La réalité au cinéma, c’est quoi, pour vous ?

Mon cinéma n’est pas forcément réaliste, j’aime bien osciller entre réalité et imaginaire, sans trancher. Je ne cherche pas à être quoique ce soit, ni onirique, ni réaliste. Par ailleurs, les moments où je me sens réellement confrontée à la vie, à la réalité, sont rares, je m’en souviens toujours. C’est cet aspect que doit rendre le cinéma: je me fiche un peu de la réalité.

Avez-vous l’impression d’avoir employé Valérie Lemercier et Vincent Lindon à contre emploi ?

Il faut savoir que j’ai eu tout de suite envie de voir Valérie et Vincent dans mon film, personne d’autre. Ensuite, j’entends souvent ce mot de contre emploi, à propos de ces deux acteurs.

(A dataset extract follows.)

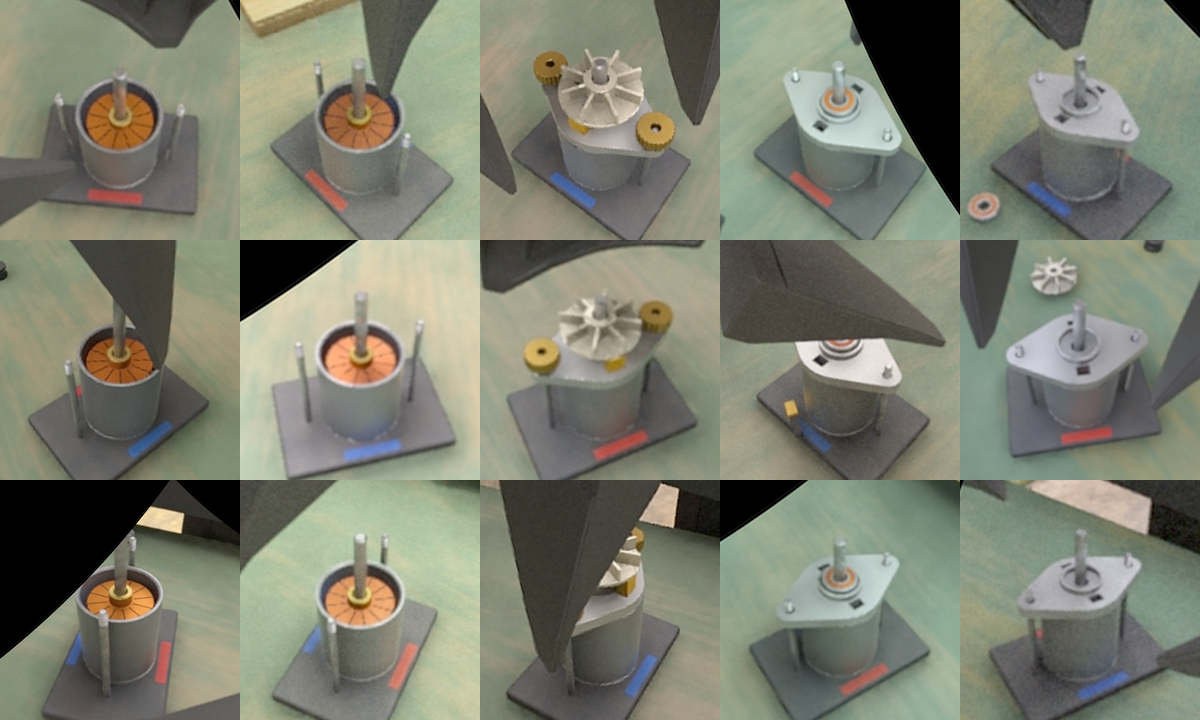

J’y ai réfléchi: il n’y a pas de contre emploi, ça n’existe pas! Quand j’allais voir les spectacles de Valérie, je voyais déjà ce personnage qui ressemble à Laure. Vincent est très actif dans ses films d’habitude, là il est différent. Mais on ne peut pas dire qu’il y ait contre-emploi, car ils sont comme ça aussi, c’est une part d’eux-mêmes !

Quelle est la signification de la dernière image, le sourire de Laure ?

Ce n’est pas un sourire de liberté ou de libération, d’ailleurs je ne sais pas ce qu’est la libération, ce mot me fait peur, je l’ai trop entendu dans ma jeunesse. C’est un sourire qui correspond uniquement à ce moment là, et qui ne vaut que pour elle-même, pour ce choix qu’elle a fait à un moment de sa vie. Il y a des moments où la vie est un enfermement, non pas parce que le mariage est une prison, mais parce que, parfois, la cage thoracique devient vraiment une cage: là elle se sent vivre, et c’est précieux.